Konkrete Veränderungen gibt es einige, die deutlich zu sehen sind, andere verstecken sich in vielen kleinen Beschlüssen und städtischem Handeln. Eine Veränderung von hohem Symbolwert ist ganz sicher der barrierefreie zentrale Rathausaufzug: Endlich ist das Rathaus in fast allen Bereichen barrierefrei zugänglich, eine Forderung die Jahrzehnte alt ist und die eindeutig auf meine Wahl in den Stadtrat 2008 zurückzuführen ist. Dennoch musste ich darum kämpfen, mit Unterstützung aus meiner Fraktion und auch mit der des Oberbürgermeisters Rosenthal. Wenn ich heute sehe, wie Eltern mit Kinderwägen oder städtische Mitarbeiter den Aufzug nutzen, so ist klar, er nutzt allen, die ihn benutzen.

 Barrierefreiheit ist generell das Thema, bei dem die meisten Veränderungen zu sehen sind, sei es bei Bushaltestellen, Lädeneingängen in der Innenstadt, ersten Leitlinien für Blinde und Sehbehinderte, Hilfen für Hörbehinderte oder Übersetzungen in Gebärdensprache. Im Bauausschuss thematisierte ich immer wieder die Einhaltung der Barrierefreiheit in meiner Rolle als Stadtrat. Dazusagen muss ich, dass viele andere ihren Teil zu Fortschritten beitragen: in den verschiedenen Ämtern, im Behindertenbeirat, im Arbeitskreis Barrierefreies Bauen der Stadt und nicht zuletzt der Behindertenbeauftragte.

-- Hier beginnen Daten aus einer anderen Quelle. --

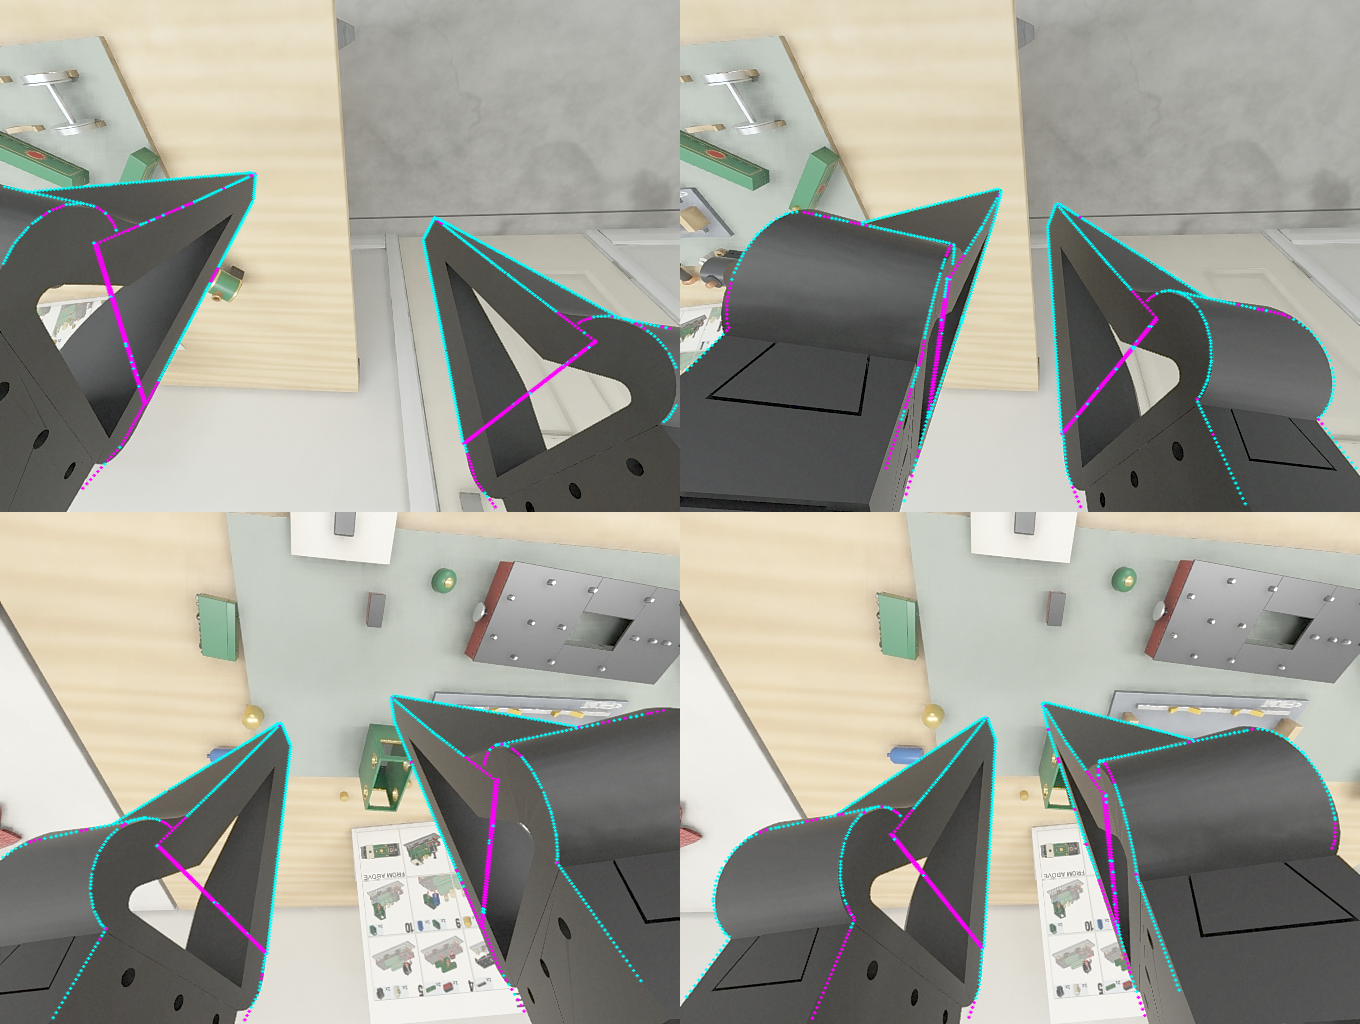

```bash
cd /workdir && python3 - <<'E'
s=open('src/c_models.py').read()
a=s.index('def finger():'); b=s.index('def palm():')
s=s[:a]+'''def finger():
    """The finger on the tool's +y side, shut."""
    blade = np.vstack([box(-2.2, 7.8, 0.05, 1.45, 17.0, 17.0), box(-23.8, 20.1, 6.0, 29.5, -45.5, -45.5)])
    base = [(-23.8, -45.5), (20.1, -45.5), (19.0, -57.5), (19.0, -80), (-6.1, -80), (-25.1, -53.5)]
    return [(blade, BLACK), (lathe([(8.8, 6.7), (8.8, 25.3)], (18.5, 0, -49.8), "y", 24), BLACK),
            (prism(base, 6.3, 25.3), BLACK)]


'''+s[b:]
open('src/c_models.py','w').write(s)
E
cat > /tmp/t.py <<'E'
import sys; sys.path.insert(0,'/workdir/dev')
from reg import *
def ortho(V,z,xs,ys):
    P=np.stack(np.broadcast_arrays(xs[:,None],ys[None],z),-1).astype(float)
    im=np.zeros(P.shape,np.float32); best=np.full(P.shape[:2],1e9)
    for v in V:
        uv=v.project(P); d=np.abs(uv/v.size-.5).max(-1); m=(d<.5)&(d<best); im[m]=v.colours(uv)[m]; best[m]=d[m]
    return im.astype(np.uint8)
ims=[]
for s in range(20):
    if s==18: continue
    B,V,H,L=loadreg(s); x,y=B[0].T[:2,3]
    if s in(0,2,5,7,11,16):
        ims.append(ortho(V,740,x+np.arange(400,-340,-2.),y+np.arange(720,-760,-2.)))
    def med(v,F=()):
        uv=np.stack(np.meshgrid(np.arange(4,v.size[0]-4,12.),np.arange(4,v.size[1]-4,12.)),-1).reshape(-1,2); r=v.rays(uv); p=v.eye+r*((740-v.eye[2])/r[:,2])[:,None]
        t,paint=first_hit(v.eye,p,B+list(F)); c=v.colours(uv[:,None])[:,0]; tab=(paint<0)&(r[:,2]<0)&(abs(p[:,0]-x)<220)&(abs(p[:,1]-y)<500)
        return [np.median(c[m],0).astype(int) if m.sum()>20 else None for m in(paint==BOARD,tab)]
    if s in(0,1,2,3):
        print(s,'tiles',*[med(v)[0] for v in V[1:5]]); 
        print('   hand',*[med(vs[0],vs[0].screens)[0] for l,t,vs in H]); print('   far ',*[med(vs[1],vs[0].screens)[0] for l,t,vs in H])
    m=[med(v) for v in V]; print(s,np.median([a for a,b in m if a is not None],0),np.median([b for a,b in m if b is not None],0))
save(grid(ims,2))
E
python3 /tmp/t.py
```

Das größte begonnene Projekt, das ich gerne als Stadtrat fortsetzen möchte, ist der Aktionsplan Inklusion, der noch vom alten Stadtrat beschlossen werden soll. Als ich den Antrag auf einen Aktionsplan zur kommunalen Umsetzung der UN Behindertenrechtskonvention stellte, war mir noch nicht ganz klar, was dieser zur Folge haben sollte. Was tatsächlich folgte, nämlich die Beauftragung eines Sozialinstituts, insgesamt 8 Bürgerveranstaltungen mit weichreichender Bürgerbeteiligung, Einbeziehung städtischer Referate und ausserstädtischer Institutionen im öffentlichen bis zum privaten Bereich, war Folge eines Stadtratsbeschluss und insbesondere auch Folge des Einsatzes unseres Sozialreferenten Robert Scheller. Voraussichtlich wird genau die Tatsache, dass so viele verschiedene Menschen mit Verantwortung einbezogen waren und sind, Basis des Erfolgs des Aktionsplans sein. Dennoch, es wird auch weiterhin Arbeit hineinzustecken sein, dass möglichst viele der Maßnahmeempfehlungen umgesetzt werden und so Inklusion in Würzburg voranschreitet. Es wird auch in nächsten Jahren symbolisch aufgeladene Projekte geben, ganz sicher gehört die barrierefreie Sanierung des Hauptbahnhofs bis 2018 dazu. Wichtig sind aber auch die vielen kleinen Veränderungen, die der Einzelne nicht unbedingt mitkriegt, die aber die Lebensqualität insgesamt erhöhen. Das mit dem Instrument des Aktionsplans voranzutreiben ist eine Hauptmotivation für mich weiter im Stadtrat zu arbeiten, und ich bin gespannt, ob das auch an der Wahlurne so gesehen wird.

Kommunalpolitik ist nicht so einfach und will gelernt sein. Ich möchte an dieser Stelle auch zugeben, dass ich nicht immer meinen eigenen Ansprüchen gerecht geworden bin, mit denen ich antrete. Es ist eben nicht ganz leicht politische Zusammenhänge Bürgerinnen und Bürgern deutlich zu machen. Das kann auch schon mal dazu führen, dass man eine Antwort schuldig bleibt. Ich trete aber für Transparenz städtischer Entscheidungen und für echte Bürgerbeteiligung ein. Das macht Arbeit, aber ich bin sicher es ist lohnend. Ich bin von Natur aus kein extrovertierter Mensch, aber es hat mir auch zunehmend Spaß gemacht in Kontakt mit Menschen und den vielen Initiativen in Würzburg zu kommen. Auch das sehe ich als Teil meiner persönlichen Bilanz an: Manches richtig, aber auch Fehler gemacht - gelernt, ob bezüglich rechtlicher und technischer Abläufe oder auch wie man Veränderungen bewirken kann - bereit Gelerntes noch besser anzuwenden. Ob im Stadtrat, entscheiden Sie (oder haben Sie entschieden), geneigter Leser, geneigte Leserin, bis zum 16. März 2014!